Between-study heterogeneity was found in our meta-analysis between serum zinc level and PE. We carried out meta-regression but did not find the covariates of publication year, continent, sample type, fasting status, age match and gestational age match as the important contributors to the between-study heterogeneity. Therefore, we speculated that the potential contributors to the conflicting results could be: (1) the included studies were different in blood sample handling methods and preservation methods; (2) the potential confounders adjusted in each study were diverse.
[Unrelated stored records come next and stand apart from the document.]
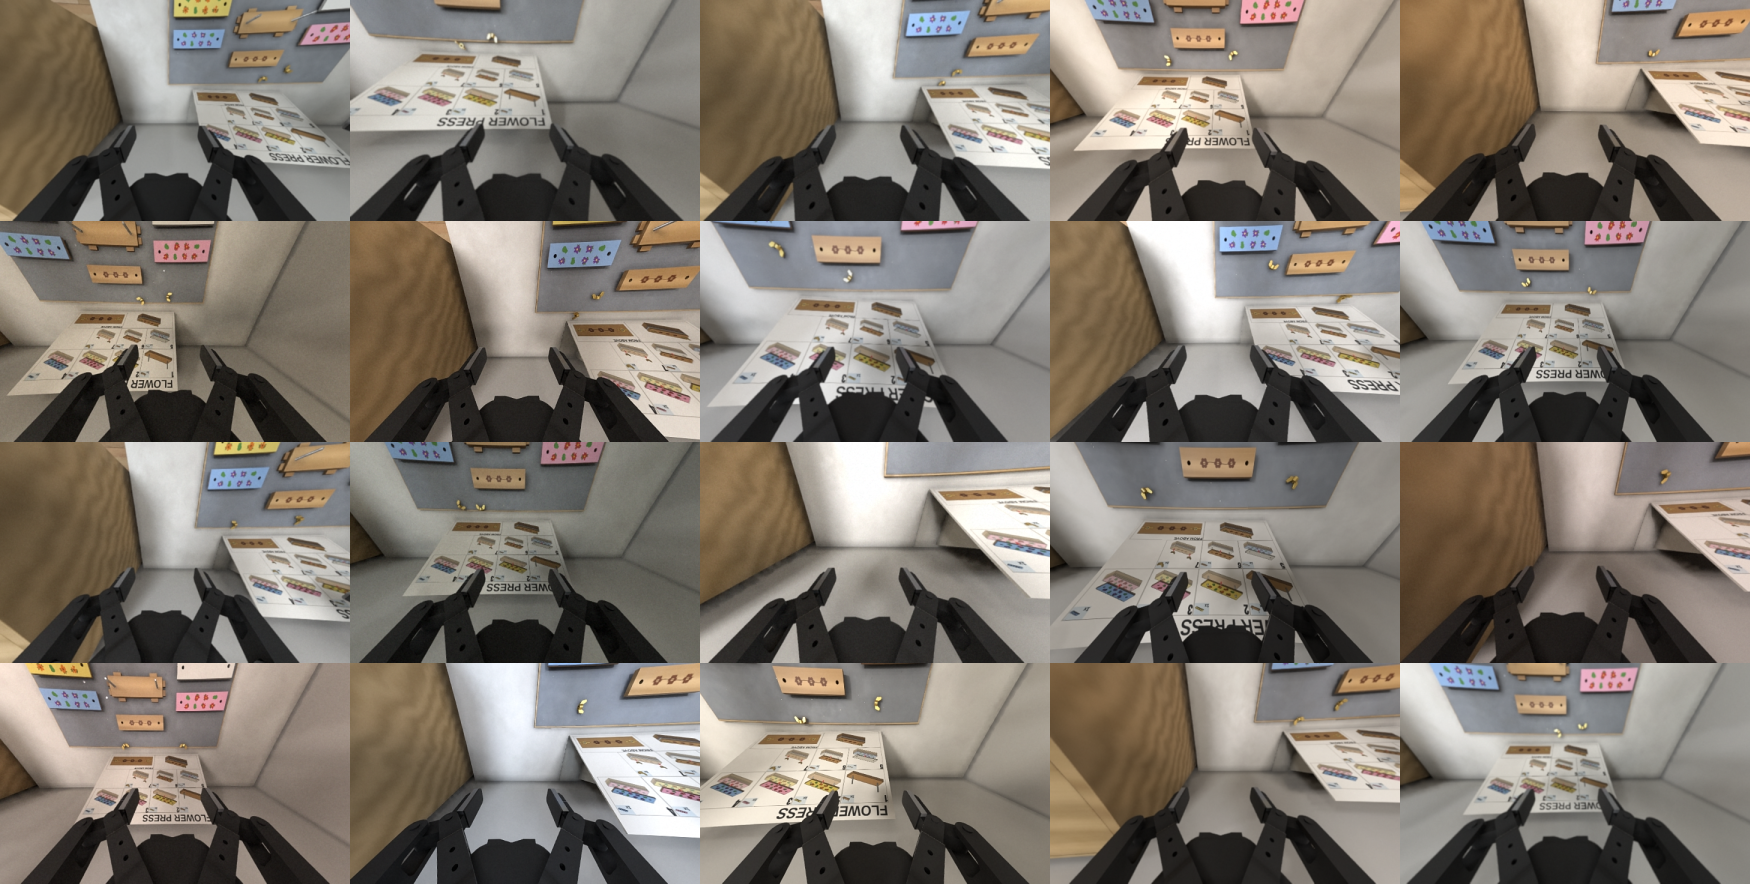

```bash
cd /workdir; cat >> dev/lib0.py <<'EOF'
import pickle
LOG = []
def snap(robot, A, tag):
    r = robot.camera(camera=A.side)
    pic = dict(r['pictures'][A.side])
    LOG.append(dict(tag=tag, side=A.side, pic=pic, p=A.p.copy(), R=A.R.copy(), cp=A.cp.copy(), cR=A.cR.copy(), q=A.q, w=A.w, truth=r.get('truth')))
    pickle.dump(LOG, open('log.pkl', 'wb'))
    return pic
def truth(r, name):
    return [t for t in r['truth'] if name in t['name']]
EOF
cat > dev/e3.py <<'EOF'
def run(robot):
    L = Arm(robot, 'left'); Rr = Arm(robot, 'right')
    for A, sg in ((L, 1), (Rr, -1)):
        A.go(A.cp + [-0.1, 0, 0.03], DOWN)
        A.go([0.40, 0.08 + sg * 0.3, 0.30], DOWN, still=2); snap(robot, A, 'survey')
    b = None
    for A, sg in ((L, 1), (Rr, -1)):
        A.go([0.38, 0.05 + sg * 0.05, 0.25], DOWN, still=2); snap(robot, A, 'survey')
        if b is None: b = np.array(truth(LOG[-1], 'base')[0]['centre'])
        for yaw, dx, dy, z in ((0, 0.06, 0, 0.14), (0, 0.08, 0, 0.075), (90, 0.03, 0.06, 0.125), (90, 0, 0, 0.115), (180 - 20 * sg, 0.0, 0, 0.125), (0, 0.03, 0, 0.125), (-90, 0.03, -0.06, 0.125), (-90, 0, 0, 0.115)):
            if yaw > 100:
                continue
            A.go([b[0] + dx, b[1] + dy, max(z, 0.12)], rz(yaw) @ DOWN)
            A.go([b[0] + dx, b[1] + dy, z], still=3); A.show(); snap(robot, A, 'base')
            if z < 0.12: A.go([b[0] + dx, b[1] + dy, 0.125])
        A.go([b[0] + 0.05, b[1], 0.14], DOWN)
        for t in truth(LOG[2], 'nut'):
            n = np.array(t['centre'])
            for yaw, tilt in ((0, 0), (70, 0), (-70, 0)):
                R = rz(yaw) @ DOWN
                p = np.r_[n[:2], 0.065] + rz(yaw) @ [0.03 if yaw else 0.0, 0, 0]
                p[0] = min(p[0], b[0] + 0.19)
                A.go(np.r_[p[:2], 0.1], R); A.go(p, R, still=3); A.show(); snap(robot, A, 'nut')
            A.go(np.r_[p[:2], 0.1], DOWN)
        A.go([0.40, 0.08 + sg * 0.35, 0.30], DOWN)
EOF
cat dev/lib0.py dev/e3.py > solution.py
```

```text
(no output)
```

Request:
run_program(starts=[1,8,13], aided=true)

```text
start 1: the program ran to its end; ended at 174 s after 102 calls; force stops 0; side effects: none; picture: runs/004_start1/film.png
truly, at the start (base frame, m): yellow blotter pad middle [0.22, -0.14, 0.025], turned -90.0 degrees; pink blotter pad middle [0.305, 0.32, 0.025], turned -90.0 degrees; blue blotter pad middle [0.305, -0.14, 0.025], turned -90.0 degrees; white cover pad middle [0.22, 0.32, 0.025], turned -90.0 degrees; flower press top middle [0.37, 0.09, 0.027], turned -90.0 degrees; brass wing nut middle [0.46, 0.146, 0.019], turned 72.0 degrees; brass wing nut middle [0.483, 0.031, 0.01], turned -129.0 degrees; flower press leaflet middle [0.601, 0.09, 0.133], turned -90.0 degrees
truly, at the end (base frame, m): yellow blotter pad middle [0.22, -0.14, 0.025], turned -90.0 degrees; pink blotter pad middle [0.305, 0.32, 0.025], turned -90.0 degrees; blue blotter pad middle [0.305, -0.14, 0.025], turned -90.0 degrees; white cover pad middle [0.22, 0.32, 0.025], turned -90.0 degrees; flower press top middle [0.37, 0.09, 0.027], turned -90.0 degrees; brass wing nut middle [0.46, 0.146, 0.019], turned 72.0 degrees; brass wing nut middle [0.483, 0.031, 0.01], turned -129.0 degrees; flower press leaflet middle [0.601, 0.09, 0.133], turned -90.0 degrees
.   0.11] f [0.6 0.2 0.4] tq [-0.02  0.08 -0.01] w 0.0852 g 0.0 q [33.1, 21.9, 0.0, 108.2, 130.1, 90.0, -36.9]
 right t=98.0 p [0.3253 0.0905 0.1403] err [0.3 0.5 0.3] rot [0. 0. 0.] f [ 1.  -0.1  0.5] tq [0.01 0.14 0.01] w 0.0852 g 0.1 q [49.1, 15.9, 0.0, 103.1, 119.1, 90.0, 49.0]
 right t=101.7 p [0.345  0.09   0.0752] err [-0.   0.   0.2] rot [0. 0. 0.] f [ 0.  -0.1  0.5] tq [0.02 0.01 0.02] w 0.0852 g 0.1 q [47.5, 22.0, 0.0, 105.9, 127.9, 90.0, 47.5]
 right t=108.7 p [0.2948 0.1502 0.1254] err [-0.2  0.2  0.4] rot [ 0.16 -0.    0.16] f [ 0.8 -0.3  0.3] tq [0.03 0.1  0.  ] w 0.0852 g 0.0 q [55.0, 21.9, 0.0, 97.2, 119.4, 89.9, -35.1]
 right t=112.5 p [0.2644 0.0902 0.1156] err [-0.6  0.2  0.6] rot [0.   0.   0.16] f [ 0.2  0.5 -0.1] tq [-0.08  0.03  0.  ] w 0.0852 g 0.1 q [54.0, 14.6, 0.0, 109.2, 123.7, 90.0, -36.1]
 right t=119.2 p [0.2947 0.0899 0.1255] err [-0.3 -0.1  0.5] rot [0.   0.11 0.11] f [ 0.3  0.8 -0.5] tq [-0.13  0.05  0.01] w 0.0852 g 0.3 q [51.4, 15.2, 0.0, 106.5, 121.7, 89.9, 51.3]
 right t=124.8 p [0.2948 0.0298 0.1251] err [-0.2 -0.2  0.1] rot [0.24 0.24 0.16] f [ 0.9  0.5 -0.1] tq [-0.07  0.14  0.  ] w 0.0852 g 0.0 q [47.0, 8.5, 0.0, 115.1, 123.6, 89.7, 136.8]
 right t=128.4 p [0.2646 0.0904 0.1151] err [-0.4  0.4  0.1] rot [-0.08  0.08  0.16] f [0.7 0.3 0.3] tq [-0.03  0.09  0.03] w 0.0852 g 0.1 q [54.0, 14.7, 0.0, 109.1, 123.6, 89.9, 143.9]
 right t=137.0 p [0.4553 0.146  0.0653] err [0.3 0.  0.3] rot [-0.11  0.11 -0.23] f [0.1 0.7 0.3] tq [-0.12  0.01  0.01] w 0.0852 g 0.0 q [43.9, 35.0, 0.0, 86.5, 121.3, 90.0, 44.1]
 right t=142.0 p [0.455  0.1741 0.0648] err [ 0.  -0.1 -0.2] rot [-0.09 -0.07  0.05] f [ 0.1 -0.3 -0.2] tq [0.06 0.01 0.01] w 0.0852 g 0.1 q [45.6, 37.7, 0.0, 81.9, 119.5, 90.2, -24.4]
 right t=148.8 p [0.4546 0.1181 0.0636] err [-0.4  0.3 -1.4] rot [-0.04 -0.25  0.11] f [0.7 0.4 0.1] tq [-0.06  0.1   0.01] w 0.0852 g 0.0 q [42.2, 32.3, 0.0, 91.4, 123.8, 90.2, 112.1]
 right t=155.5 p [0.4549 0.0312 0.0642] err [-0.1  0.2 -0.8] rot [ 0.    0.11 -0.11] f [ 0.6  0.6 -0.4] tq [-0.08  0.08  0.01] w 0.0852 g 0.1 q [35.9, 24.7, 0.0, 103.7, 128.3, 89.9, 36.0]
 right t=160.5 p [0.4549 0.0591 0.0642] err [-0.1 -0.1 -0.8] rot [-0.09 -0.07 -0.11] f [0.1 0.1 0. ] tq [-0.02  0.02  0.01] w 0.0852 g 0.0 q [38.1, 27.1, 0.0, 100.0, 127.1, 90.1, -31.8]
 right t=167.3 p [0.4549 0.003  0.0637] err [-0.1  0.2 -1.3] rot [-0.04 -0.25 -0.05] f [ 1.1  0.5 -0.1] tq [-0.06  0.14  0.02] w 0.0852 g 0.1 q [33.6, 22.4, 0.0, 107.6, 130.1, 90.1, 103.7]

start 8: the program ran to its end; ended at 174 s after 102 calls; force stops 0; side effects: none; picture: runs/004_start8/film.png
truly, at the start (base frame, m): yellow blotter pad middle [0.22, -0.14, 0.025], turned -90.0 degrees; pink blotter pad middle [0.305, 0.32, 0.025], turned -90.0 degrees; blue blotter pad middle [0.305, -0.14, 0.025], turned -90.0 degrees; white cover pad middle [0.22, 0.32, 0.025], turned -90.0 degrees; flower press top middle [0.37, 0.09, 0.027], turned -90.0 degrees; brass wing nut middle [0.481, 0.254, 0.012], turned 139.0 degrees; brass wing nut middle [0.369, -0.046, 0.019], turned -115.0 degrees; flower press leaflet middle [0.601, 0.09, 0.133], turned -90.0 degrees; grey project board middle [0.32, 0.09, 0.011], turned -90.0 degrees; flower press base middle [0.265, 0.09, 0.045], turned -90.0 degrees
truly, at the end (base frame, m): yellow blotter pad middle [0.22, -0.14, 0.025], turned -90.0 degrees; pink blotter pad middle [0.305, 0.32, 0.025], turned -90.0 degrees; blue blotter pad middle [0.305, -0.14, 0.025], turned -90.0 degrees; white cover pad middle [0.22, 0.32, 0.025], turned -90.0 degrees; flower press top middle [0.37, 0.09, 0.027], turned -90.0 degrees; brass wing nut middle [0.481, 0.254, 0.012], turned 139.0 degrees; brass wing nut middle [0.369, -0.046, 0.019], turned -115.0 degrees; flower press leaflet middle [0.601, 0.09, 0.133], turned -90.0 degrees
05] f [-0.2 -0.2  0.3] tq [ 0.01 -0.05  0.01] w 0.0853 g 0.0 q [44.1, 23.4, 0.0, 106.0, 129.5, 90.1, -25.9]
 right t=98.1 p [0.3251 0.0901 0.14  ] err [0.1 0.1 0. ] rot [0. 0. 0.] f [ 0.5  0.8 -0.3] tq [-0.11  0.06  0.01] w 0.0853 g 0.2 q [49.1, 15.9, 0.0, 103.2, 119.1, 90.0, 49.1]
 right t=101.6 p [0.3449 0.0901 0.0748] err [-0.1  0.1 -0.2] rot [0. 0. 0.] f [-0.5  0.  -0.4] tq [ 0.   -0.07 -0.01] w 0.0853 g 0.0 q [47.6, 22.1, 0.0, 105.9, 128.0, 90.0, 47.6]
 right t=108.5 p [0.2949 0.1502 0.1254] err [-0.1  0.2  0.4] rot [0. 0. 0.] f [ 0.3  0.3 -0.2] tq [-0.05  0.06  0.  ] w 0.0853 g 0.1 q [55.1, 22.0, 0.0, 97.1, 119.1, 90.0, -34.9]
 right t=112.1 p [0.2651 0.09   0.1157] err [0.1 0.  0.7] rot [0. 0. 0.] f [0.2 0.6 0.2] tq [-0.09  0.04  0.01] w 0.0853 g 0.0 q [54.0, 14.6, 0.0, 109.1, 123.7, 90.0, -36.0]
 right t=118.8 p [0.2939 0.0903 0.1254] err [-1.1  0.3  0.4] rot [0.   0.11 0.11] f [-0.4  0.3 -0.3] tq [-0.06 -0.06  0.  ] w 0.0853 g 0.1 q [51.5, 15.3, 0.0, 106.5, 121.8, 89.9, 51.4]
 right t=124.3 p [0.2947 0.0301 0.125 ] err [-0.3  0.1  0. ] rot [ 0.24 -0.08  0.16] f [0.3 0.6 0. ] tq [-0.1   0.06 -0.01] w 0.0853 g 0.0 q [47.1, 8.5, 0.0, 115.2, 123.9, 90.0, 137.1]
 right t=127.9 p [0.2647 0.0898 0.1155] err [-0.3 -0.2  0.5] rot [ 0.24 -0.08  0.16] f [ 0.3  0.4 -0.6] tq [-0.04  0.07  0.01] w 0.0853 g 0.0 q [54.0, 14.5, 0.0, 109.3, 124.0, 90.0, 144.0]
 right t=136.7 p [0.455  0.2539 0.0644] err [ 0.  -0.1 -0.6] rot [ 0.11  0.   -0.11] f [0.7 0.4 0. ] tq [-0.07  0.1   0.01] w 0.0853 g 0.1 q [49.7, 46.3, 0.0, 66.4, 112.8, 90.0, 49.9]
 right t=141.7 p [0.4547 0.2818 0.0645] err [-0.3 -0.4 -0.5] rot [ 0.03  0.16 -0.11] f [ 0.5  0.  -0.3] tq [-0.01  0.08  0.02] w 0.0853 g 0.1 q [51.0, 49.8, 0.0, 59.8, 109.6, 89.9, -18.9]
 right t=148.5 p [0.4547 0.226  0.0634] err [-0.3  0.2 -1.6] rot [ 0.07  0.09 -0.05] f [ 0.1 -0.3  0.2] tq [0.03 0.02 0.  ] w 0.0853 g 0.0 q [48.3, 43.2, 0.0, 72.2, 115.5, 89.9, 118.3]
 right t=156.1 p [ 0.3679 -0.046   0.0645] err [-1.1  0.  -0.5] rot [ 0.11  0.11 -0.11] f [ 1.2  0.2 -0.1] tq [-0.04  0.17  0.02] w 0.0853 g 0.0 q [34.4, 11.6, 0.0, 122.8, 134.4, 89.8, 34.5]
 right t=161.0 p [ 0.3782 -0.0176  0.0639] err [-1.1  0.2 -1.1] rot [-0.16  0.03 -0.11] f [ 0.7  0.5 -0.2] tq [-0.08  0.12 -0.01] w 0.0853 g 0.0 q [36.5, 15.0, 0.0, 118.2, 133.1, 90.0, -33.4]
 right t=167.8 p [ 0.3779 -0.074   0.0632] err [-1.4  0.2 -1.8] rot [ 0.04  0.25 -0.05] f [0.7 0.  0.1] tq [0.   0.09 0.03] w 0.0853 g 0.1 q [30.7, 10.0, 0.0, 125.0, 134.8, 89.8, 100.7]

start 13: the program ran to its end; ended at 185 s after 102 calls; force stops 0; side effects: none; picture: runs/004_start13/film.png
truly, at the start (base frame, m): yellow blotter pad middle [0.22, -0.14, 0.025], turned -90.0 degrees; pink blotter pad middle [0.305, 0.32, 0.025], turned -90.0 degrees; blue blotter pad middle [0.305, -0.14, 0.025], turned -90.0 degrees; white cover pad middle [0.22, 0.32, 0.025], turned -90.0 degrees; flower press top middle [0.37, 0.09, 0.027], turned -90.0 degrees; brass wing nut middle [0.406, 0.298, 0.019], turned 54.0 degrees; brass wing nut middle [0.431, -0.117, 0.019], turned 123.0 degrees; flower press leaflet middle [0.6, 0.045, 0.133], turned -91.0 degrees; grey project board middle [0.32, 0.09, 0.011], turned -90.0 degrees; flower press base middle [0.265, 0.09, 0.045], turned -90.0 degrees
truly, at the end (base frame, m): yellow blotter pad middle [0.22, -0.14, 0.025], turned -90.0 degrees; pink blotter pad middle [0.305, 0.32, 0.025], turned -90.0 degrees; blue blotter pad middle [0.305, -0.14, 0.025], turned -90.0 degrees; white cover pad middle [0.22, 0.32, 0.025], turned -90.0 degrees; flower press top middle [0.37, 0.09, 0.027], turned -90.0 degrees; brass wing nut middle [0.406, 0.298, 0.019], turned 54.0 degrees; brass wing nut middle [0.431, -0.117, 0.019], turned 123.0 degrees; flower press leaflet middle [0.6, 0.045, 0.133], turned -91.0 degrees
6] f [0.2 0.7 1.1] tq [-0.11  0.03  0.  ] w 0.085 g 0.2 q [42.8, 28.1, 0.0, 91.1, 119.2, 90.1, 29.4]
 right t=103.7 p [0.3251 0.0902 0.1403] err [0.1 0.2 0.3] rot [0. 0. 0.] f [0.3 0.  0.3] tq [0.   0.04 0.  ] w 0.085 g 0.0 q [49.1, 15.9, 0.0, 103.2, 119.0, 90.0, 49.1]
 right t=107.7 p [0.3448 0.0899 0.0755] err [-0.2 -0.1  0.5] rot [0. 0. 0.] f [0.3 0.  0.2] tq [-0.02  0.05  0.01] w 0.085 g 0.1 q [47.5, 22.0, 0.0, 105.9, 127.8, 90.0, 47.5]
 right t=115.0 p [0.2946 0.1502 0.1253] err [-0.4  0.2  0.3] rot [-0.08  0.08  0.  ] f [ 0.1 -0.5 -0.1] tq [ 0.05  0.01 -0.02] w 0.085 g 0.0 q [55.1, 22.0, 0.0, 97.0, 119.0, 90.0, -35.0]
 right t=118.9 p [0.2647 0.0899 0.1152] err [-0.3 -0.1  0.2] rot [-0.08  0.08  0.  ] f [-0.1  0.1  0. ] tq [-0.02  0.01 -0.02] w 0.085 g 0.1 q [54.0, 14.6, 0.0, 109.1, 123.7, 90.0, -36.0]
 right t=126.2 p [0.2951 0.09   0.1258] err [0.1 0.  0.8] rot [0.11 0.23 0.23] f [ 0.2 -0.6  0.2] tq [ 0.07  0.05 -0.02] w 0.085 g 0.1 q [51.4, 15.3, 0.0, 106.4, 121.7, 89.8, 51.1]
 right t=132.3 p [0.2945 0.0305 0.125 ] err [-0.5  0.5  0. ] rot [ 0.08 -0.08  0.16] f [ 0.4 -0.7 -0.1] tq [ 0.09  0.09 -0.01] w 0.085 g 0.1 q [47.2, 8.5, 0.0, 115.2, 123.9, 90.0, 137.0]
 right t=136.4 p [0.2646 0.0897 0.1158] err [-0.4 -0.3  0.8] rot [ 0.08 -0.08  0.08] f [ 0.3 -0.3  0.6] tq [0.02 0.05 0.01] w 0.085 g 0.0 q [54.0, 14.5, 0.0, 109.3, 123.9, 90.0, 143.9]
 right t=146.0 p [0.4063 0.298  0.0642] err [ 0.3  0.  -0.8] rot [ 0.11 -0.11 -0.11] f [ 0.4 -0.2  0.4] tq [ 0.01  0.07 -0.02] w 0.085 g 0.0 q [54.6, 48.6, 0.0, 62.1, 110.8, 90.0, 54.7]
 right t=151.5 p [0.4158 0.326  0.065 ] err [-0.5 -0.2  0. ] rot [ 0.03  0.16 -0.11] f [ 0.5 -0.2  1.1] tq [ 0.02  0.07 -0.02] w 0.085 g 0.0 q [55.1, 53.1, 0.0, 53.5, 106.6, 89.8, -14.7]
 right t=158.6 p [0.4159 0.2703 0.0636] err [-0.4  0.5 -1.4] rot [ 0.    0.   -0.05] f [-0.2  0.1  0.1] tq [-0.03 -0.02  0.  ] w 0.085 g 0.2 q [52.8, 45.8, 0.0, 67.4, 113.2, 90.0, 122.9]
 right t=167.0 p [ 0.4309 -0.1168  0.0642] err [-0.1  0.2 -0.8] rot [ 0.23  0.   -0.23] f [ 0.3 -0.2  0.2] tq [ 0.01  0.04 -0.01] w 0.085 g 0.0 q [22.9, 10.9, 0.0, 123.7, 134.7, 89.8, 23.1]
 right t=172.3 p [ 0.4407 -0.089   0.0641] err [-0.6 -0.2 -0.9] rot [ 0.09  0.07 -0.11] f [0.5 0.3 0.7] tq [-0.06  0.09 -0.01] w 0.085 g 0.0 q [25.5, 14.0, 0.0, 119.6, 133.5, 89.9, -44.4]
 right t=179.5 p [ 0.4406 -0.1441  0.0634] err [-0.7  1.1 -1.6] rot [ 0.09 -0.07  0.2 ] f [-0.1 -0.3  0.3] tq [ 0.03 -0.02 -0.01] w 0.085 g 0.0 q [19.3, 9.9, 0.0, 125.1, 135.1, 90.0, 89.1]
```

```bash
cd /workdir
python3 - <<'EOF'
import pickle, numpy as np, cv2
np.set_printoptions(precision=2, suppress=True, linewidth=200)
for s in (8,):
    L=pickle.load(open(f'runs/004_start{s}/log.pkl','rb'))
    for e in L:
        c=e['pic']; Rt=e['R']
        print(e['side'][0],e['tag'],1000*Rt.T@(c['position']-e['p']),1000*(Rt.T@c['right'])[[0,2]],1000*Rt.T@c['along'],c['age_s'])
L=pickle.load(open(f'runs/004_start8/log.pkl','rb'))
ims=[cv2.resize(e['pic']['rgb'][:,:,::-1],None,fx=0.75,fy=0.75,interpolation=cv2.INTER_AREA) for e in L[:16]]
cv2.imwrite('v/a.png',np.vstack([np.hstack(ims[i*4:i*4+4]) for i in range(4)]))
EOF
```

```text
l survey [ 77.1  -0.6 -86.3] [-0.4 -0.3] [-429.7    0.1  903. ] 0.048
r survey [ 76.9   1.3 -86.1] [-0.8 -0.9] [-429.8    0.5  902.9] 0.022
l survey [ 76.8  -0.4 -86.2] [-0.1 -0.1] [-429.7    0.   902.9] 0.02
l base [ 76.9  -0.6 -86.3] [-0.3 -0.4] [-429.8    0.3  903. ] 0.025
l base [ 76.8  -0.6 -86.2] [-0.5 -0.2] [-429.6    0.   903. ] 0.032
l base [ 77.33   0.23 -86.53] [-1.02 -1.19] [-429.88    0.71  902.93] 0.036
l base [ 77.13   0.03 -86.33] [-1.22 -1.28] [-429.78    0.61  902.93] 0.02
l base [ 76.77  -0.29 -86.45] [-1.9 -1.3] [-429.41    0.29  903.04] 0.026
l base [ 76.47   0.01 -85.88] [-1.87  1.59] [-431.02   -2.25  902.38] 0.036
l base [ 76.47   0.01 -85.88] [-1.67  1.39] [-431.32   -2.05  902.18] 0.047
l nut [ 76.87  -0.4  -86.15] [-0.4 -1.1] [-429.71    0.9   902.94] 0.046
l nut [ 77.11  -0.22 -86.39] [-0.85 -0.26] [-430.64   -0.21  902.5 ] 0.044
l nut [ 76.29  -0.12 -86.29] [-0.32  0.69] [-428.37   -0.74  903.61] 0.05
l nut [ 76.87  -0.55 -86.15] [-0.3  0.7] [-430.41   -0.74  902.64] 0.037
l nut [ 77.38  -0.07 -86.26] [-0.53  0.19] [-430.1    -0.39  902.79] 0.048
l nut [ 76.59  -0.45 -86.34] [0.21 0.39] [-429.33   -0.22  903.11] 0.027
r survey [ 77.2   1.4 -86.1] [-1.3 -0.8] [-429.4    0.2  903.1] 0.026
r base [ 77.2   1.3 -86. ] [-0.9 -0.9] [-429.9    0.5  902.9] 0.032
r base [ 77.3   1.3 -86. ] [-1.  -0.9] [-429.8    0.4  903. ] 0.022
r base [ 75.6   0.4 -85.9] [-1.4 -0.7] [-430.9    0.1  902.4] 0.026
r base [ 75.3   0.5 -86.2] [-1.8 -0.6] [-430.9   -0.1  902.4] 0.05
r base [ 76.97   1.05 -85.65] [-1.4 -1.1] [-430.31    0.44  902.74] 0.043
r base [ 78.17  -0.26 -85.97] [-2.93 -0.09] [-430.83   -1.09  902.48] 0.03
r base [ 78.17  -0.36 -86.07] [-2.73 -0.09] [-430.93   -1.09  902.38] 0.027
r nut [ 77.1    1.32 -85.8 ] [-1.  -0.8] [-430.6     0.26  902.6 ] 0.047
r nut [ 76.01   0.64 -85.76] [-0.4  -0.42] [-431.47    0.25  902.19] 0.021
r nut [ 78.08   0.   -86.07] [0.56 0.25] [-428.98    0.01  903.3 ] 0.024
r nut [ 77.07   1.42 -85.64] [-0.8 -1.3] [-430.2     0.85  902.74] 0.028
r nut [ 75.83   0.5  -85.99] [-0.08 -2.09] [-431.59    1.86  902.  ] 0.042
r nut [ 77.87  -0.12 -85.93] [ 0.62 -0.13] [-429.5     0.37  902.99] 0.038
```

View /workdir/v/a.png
As a meta-analysis of published studies, our study has several strengths. First, the large numbers of participants allowed a much greater possibility of reaching reasonable conclusions and conducting subgroup analysis. Second, all included studies had accounted for potential confounders such as age and gestational age and additional factors, which can reduce the effects of confounding factors. Third, we adopted random effect model to calculate the pooled SMD between serum zinc level and PE; therefore, the results were more reasonable and convincing. Fourth, the Newcastle-Ottawa quality assessment scale was used to assess thestudy quality, and all studies met a quality score of 7 stars or more. The results indicated that the quality of original articles was generally good. Fifth, the physiological decrease of serum zinc level may occur during pregnancy; then original articles which we included in this meta-analysis chose healthy pregnancy women as controls. Sixth, serum zinc level was significantly lower in PE patients compared with healthy pregnancy controls in studies involving fasting participants. Fasting conditions can accurate reflect the metabolism of zinc. Seventh, the results of pooled SMD were consistent with those of pooled WMD, suggesting the results of our meta-analysis were credible.

However, our study also has limitations. First, although the detection methods of serum zinc level were atomic absorption method, the testing instruments and testing conditions varied among studies; this may influence the detection results. Second, our meta-analysis didn’t find significant difference between serum zinc level and mild PE (n = 4) or severe PE (n = 4), which might be caused by the limited number of included studies and the limited sample size. Further research is needed to confirm the relation between serum zinc level and the disease severity of PE. Third, we were unable to explore the dose-response relationship between serum zinc level and PE because of the limitation of the data.

5. Conclusions

In summary, results from this meta-analysis showed that serum zinc level in PE patients was significantly lower than that in healthy pregnancy women. A moderate amount of zinc supplementation may reduce the incidence of PE, which needs to be confirmed.